P2PレンディングのFunding Circle、ロンドン市場へのIPOで3億ポンド(約440億円相当)の調達を計画

by Paul Sawers Paul Sawers on 2018.9.15

Funding-Circle
(上)Funding Circle
Image Credit: Paul Sawers / VentureBeat

ロンドン証券取引所に提出された文書によれば、ピアツーピア(P2P)のレンディングプラットフォームを提供する Funding Circle は、新規株式公開(IPO)を実施して3億ポンド(3億8,700万米ドル)を調達する計画を発表した。

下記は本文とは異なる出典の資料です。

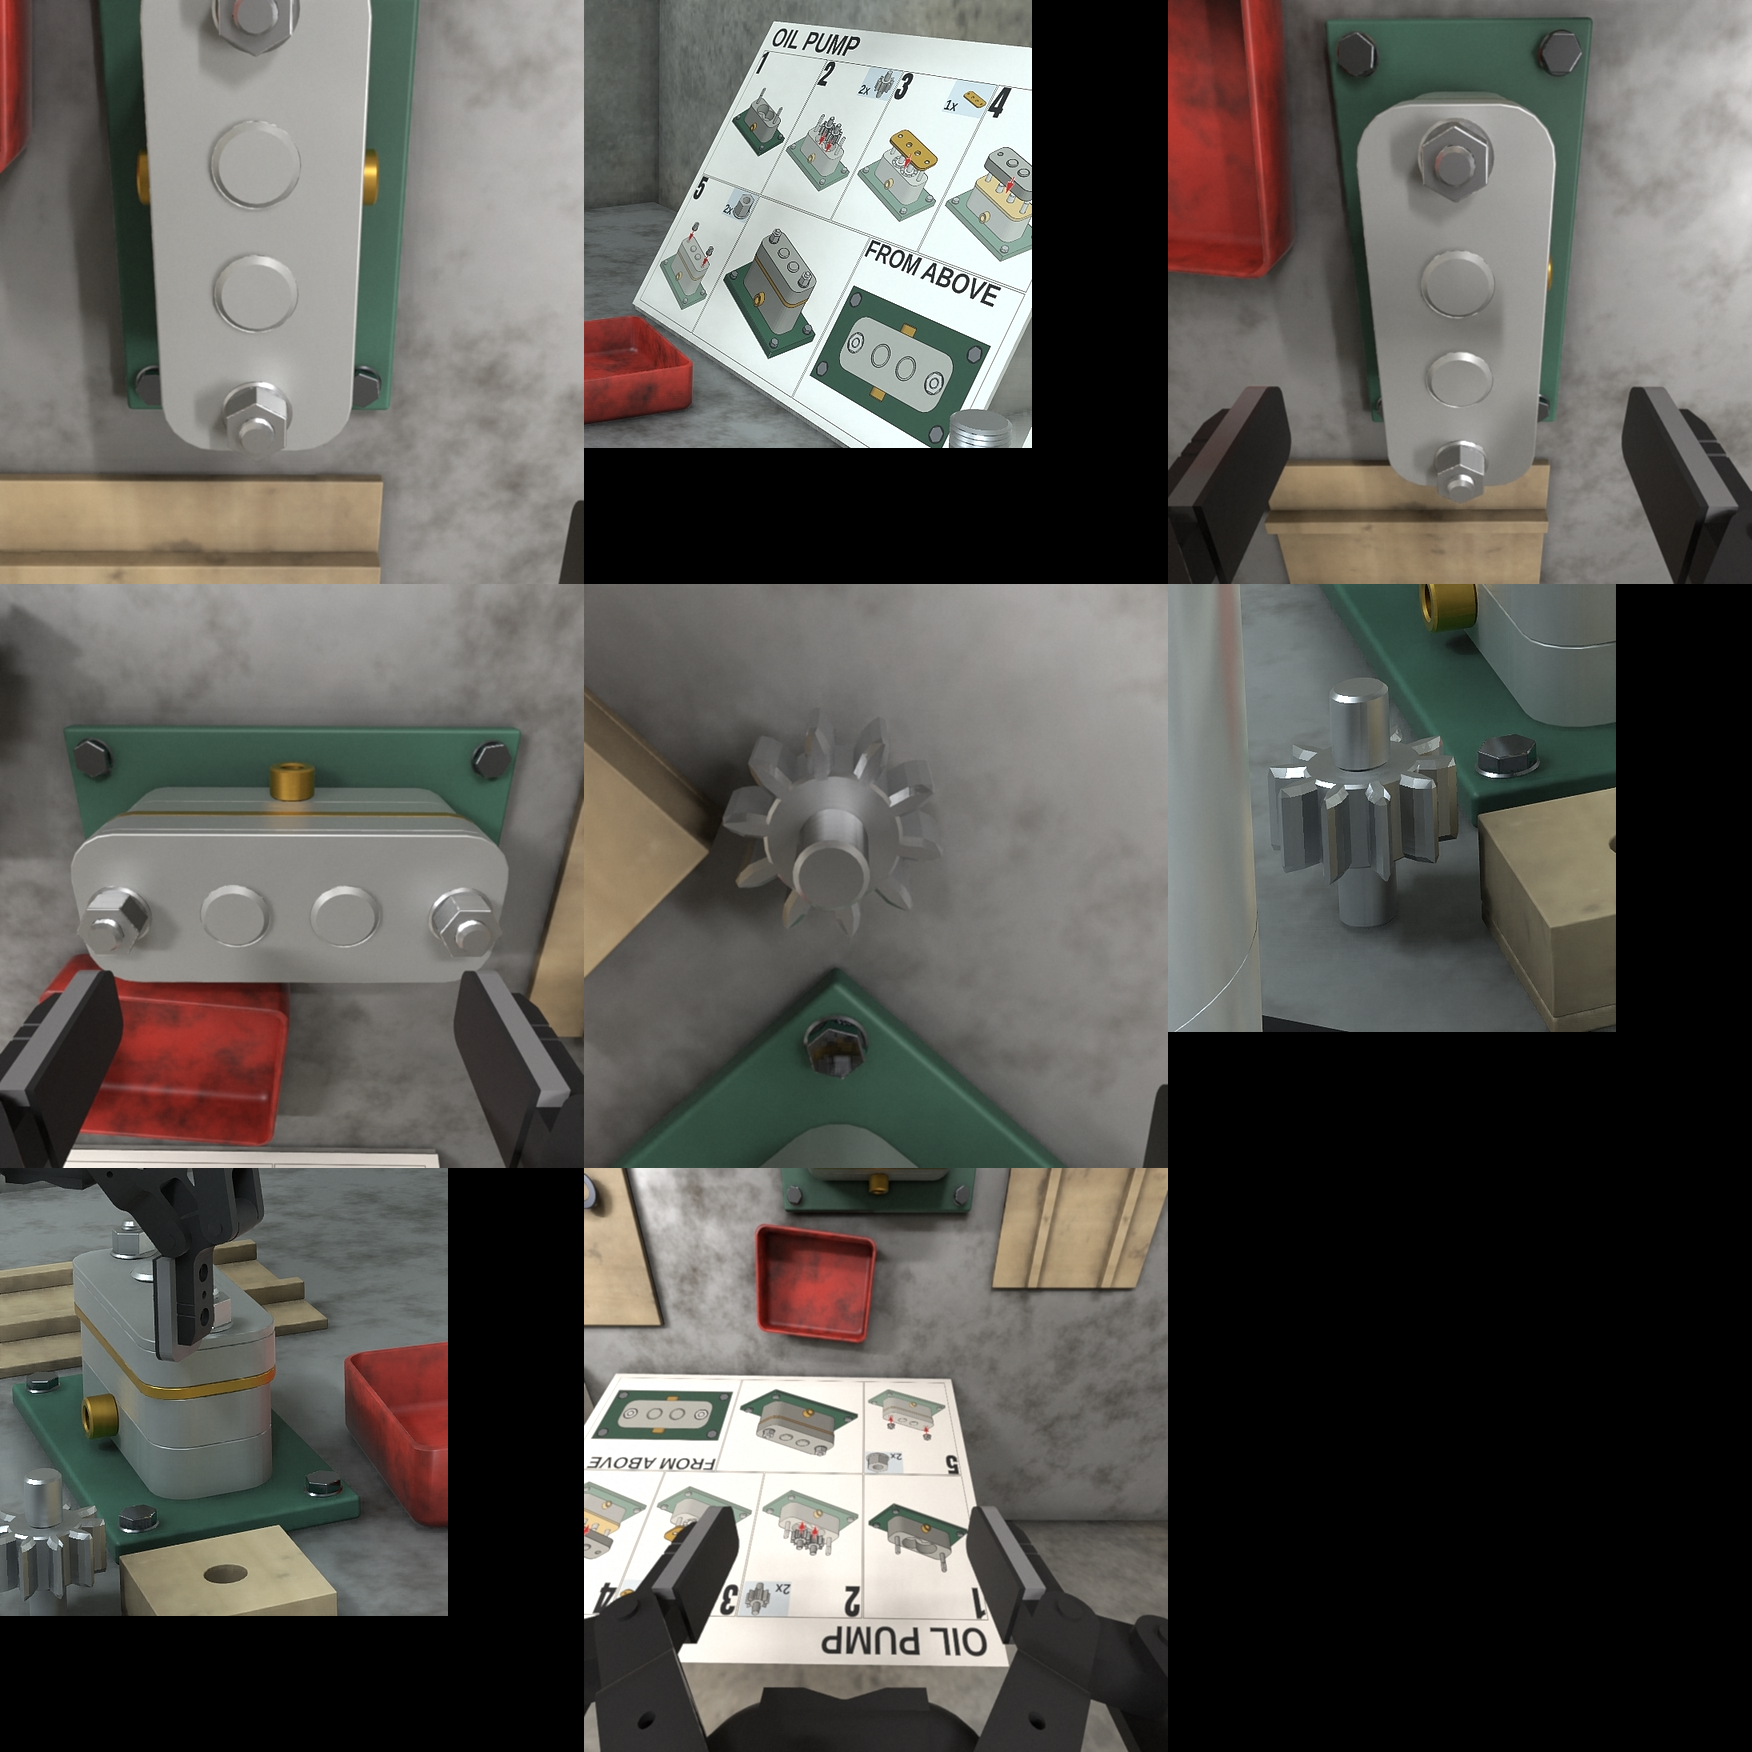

Funding Circle は、資金を集めたい小規模事業者と、個人、金融機関、さらには政府機関などの投資家を結ぶ企業である。2010年にイギリスで設立。2013年にアメリカ、次いで2015年にヨーロッパ本土にローンチした。このローンチにあたり、スペイン、オランダ、ドイツで同じくレンディングサービスを展開する Zencap を買収している

Funding Circle はこれまでに、ベンチャーキャピタル(VC)の資金調達で4億米ドルあまりを調達している。直近では、2017年はじめにシリーズ F ラウンドで1億米ドルを調達した。このラウンドは Accel がリードしたもので、他に Union Square Ventures、Baillie Gifford、Rocket Internet、Index Ventures が参加した。実は、Index も Funding Circle のシリーズ A、B、D と3ラウンドでリードしており、Funding Circle の最大株主である。Funding Circle が計画中の IPO を実現させることになれば、ほんの数ヶ月の間で、Index に注目すべきイグジットが3度起こることになる。なぜなら、オランダの決済サービス会社 Adyen は6月に上場し、スウェーデンの iZettle は、IPO を回避して PayPal に売却することを選択したからだ。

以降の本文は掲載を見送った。